董氏审时度势,已经为一双儿女选了目前的最好的结果。
可谢彬却并不满意。
“娘,难道我就要一直这样忍气吞声吗?”
谢婷婷好也在旁边帮腔。
“是啊,娘。你才是当家主母,怎么被她一个小辈压了一头。”
“娘,我咽不下这口气。”谢彬恶狠狠的拍了一把桌子。“谢婉莹最是重视那个傻子,既然咱们现在动不了她,那我总可以在谢峰身上出出气吧。”
董氏沉默不语,捏着手中的帕子不知该不该答应。
“娘,那个傻子在云州,距离京城有好几日的路呢就算谢婉莹知道他受了伤又能怎么样呢?难不成还能在出嫁前赶过去吗?”谢婷婷扶着她的手臂摇来摇去的撒娇。
谢彬学着她的样子抓着董氏的另一侧胳膊。
两人一左一右的架着董氏,非要董氏同意。
嫁妆的事,董氏不是不生气,又有两个孩子不断的怂恿,到底还是答应把压箱底的首饰拿给谢彬,由着他去安排。

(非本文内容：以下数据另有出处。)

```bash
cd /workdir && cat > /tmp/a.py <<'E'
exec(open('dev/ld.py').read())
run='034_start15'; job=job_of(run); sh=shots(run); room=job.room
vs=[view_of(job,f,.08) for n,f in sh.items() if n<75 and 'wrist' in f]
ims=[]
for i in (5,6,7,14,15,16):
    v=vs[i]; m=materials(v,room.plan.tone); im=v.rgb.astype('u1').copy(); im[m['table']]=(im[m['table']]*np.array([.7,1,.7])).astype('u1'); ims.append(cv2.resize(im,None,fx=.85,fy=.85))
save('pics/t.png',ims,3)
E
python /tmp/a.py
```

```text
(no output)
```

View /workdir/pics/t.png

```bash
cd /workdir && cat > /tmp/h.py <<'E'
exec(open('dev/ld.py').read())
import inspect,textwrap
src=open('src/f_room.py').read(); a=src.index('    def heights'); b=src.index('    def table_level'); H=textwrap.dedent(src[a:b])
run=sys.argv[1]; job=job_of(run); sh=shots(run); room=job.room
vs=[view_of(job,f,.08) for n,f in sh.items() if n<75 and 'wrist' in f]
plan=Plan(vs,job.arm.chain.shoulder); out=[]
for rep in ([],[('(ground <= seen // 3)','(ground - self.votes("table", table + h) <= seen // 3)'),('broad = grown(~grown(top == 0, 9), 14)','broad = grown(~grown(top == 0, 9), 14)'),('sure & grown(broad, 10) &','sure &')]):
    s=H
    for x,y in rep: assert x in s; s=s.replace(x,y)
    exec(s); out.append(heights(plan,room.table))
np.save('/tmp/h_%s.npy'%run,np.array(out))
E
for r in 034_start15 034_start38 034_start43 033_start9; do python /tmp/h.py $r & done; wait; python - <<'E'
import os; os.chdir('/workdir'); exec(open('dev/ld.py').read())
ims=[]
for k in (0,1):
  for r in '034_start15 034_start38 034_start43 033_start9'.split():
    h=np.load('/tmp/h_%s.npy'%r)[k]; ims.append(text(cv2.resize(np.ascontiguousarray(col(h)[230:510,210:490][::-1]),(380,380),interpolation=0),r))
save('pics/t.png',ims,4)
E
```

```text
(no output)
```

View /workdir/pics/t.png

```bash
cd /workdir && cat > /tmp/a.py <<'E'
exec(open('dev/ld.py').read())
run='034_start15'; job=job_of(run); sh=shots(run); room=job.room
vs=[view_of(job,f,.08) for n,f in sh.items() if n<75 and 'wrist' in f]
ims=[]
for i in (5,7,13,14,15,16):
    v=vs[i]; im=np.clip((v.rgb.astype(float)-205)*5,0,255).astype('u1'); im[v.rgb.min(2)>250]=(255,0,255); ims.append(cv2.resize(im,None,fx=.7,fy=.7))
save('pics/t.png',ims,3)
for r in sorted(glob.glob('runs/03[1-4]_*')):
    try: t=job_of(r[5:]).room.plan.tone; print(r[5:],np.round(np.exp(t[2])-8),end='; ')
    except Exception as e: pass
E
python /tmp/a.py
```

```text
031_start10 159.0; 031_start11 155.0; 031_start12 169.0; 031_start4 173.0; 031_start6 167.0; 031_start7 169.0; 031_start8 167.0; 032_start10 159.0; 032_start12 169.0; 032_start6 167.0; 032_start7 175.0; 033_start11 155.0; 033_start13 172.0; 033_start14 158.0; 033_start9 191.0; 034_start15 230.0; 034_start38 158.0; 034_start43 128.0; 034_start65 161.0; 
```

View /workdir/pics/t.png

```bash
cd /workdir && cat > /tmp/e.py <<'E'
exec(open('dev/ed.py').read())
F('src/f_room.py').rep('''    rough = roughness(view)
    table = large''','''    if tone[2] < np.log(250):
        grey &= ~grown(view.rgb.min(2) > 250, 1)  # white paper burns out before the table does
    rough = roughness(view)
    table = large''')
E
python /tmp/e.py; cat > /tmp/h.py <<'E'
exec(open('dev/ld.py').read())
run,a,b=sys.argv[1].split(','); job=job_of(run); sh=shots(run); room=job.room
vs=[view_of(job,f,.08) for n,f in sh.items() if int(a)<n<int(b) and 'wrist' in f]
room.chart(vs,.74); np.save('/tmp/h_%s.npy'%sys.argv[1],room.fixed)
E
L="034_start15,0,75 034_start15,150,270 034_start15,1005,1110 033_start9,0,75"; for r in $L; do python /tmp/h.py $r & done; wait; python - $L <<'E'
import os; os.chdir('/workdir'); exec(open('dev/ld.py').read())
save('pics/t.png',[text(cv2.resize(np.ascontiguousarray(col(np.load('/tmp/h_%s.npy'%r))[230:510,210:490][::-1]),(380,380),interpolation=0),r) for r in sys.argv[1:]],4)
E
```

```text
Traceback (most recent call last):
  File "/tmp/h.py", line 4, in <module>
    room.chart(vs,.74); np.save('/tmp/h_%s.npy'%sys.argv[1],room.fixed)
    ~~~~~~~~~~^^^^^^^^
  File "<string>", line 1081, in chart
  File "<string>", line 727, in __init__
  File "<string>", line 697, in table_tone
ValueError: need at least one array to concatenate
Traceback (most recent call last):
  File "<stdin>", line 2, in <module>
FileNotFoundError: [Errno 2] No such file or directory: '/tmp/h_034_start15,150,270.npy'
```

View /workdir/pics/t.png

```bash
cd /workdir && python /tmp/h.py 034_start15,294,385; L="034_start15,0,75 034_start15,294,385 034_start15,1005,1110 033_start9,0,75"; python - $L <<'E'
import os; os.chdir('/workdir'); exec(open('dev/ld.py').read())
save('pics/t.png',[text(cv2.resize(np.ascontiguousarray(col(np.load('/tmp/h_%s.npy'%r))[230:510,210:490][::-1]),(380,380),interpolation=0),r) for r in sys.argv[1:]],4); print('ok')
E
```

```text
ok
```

“切记要小心些。谢婉莹不是个省油的灯,云州那边的也不见得好打发。”
“娘,我知道的。我办事你还不放心吗?”谢彬兴奋的接下盒子高高兴兴的走了。
谢婷婷看着弟弟抱走董氏的压箱底,心里很是期待。
她很好奇,谢峰若是没了谢婉莹会如何?
会不会哭死?
最好是哭死。
是在大婚之前最好了,那她的嫁妆就有了着落,说不定还能踩她几脚。
谢婷婷越想越兴奋,竟忘了担心自己的嫁妆。
“娘,谢婉莹那个贱人绝对不能踩在我头上。”
“那是自然。她嫁的就是一个瘸子,你嫁的二公子未来是要承袭侯府的,前途不可限量。”董氏对卫景伯的花心略有耳闻,但她和谢翀想的不同。
她根据自己的经验,不认为自己的女儿抓不住一个男人的心。